“I've Got You Under My Skin”
April 2007 | Iyyar 5767
This week’s parashah presents a number of conditions that, in ancient times, were seen to render a person “tamei,” a word usually translated as “contaminated” or “impure.”
Particularly puzzling is the case of the metzora, a person suffering from the mysterious skin disease of tzara’at (which will later afflict Miriam when she speaks of Moses in a dishonoring way). A person so diagnosed by the priest would be required to go into a kind of mourning, tearing her clothing, shaving her head, and calling out, “Tamei, tamei, contaminated, contaminated!” He or she would be sent to dwell in isolation outside the camp until the affliction resolved itself. A priestly purification ritual would mark the person’s reintegration into the community.
The great modern Torah commentator Nehama Leibowitz poses the question: why, when there are so many physical and spiritual challenges in life, does Torah make a point of teaching us how to combat this particular disease? As the beginning of an answer, Professor Leibowitz cites Midrash emphasizing that, in each suspected case of tzara’at, there is a waiting period of seven days, from initial signs to diagnosis.
The rabbinic commentators interpret this gradual, progressive onset as a sign of Divine grace; through these symptoms, a person is being put on notice by HaShem that he is out of balance. More specifically, the Sages point to the word metzora as a contraction of “motzi ra,” a person who “brings out the bad,” by speaking ill of another. They interpret the swellings, scabs, or shiny patches embossed upon the skin as physical manifestations of spiritual imbalance and ethical failure.
How is tzara’at cured? Torah tells us only that the sufferer is to be quarantined, sent into isolation. But we’re not told what the metzora does out there, beyond the pale of communal life. Does she fast and pray, weep and repent, take homeopathics, soak in Aveeno baths, use ointments and salves, do yoga? Or does she simply sit quietly, watch the changing light, listen to the wind, and wait for a sea change?
I find it significant Torah’s prescription for a disease that disturbs the integrity of skin is separation. Skin itself is both a separator and a connector. Like clothing, vessels, and houses, each of which could also become infected with tzara’at, skin serves as a defining boundary, differentiating inner from outer. In my experience, the everyday stresses of familial relationships, raising children, earning a living, and participating in community life often compromise our boundaries. When I’m flooded with information, when I’ve ingested more food or imagery or emotions than my systems can process, both my physical and my energetic skins express the distress. I become “thin-skinned,” “leaky,” irritable, more likely to lash out at a loved one or to dishonor or simply ignore my fellow beings. I can’t distinguish what’s emotionally mine from what belongs to others. I become tamei, cut off from the sacredness of life.

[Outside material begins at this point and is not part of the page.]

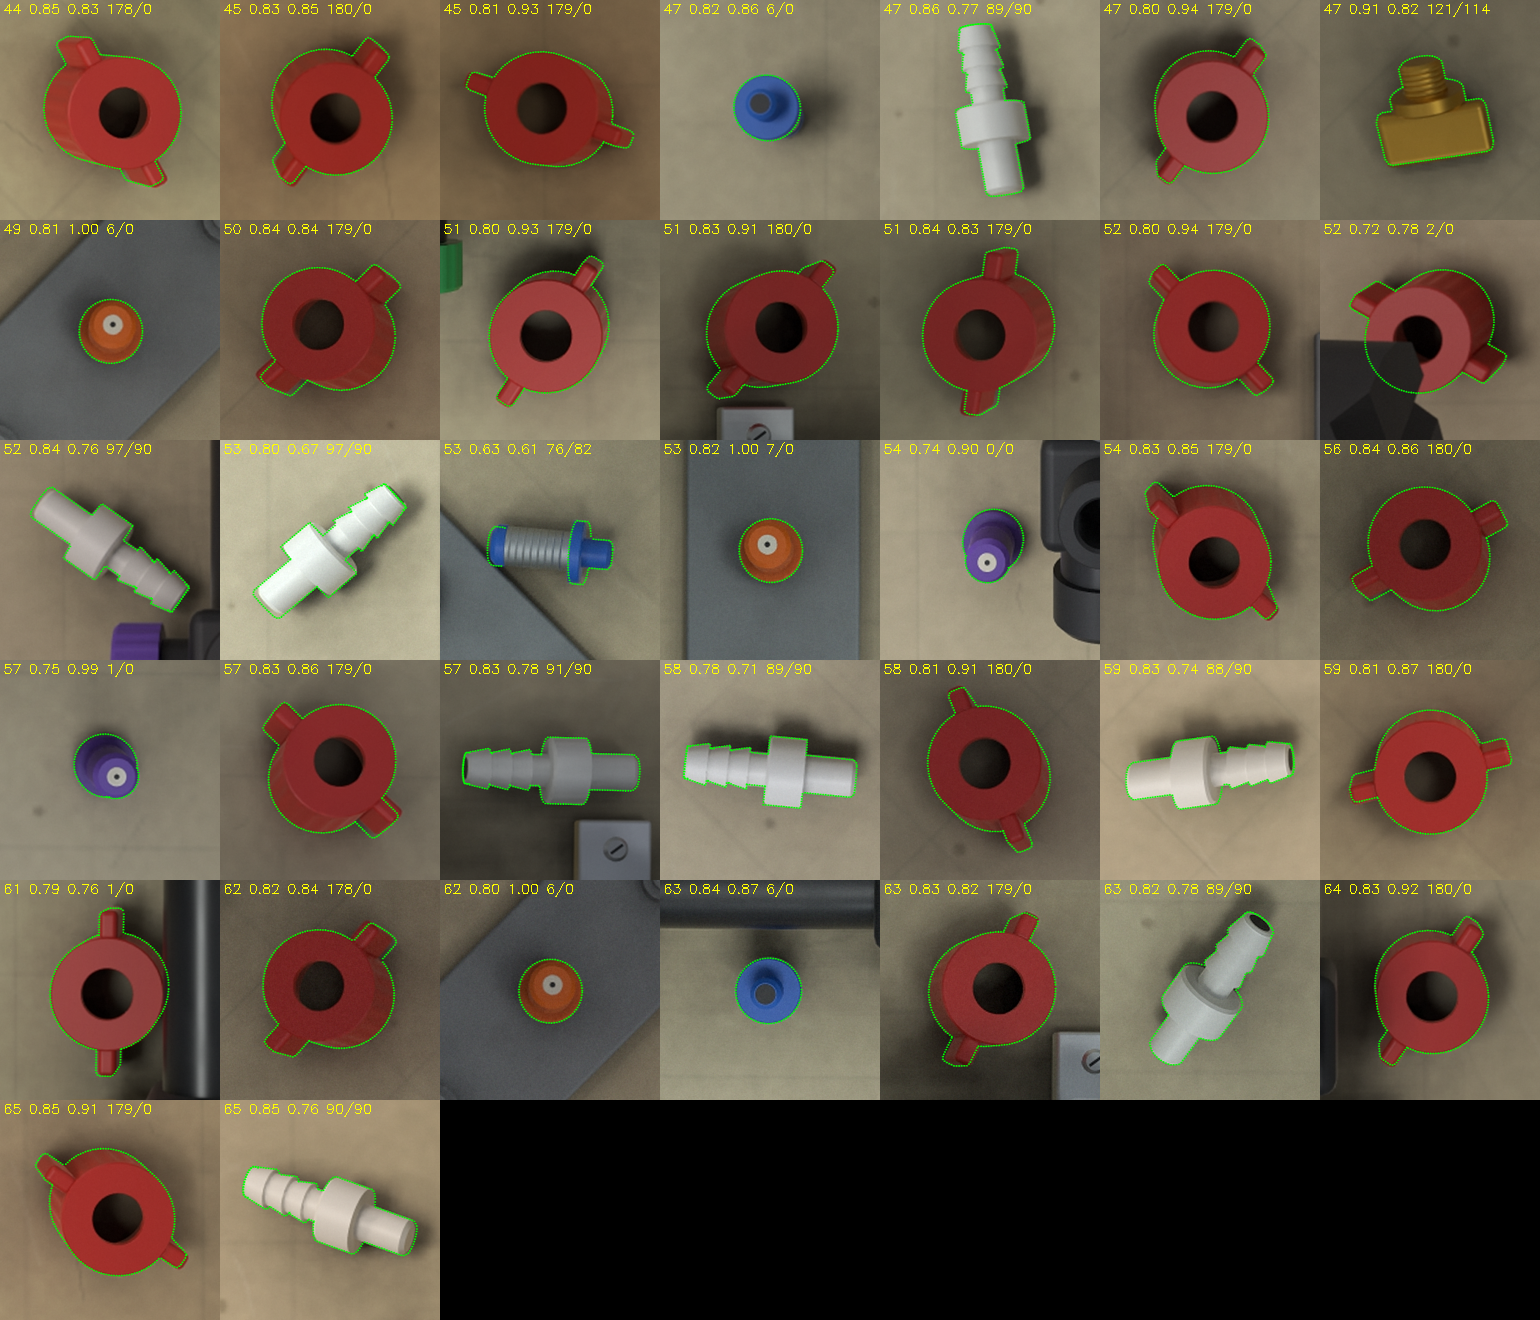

At such times, the most useful spiritual practice I’ve yet found is to declare myself “contaminated!” and to remove myself to a space mikhutz la’makhaneh, outside the camp, whether for an hour’s hike in Wildcat Canyon or a several-day-long silent retreat. I rest the faculty of speech that can be so abused and give my “skins” the opportunity to regenerate themselves. Sometimes knowing when to exit, when to absent oneself, is the most spiritually powerful action one can take. Perhaps this is the deep torah of the metzora: that when our boundaries become leaky and compromised, it’s the Divine Presence, woven into our very structure (“…v’shokhanti b’tokham,” ..”and I will dwell within them”), that bubbles to the surface, from under our skins, guiding us onto the path of retreat and purification.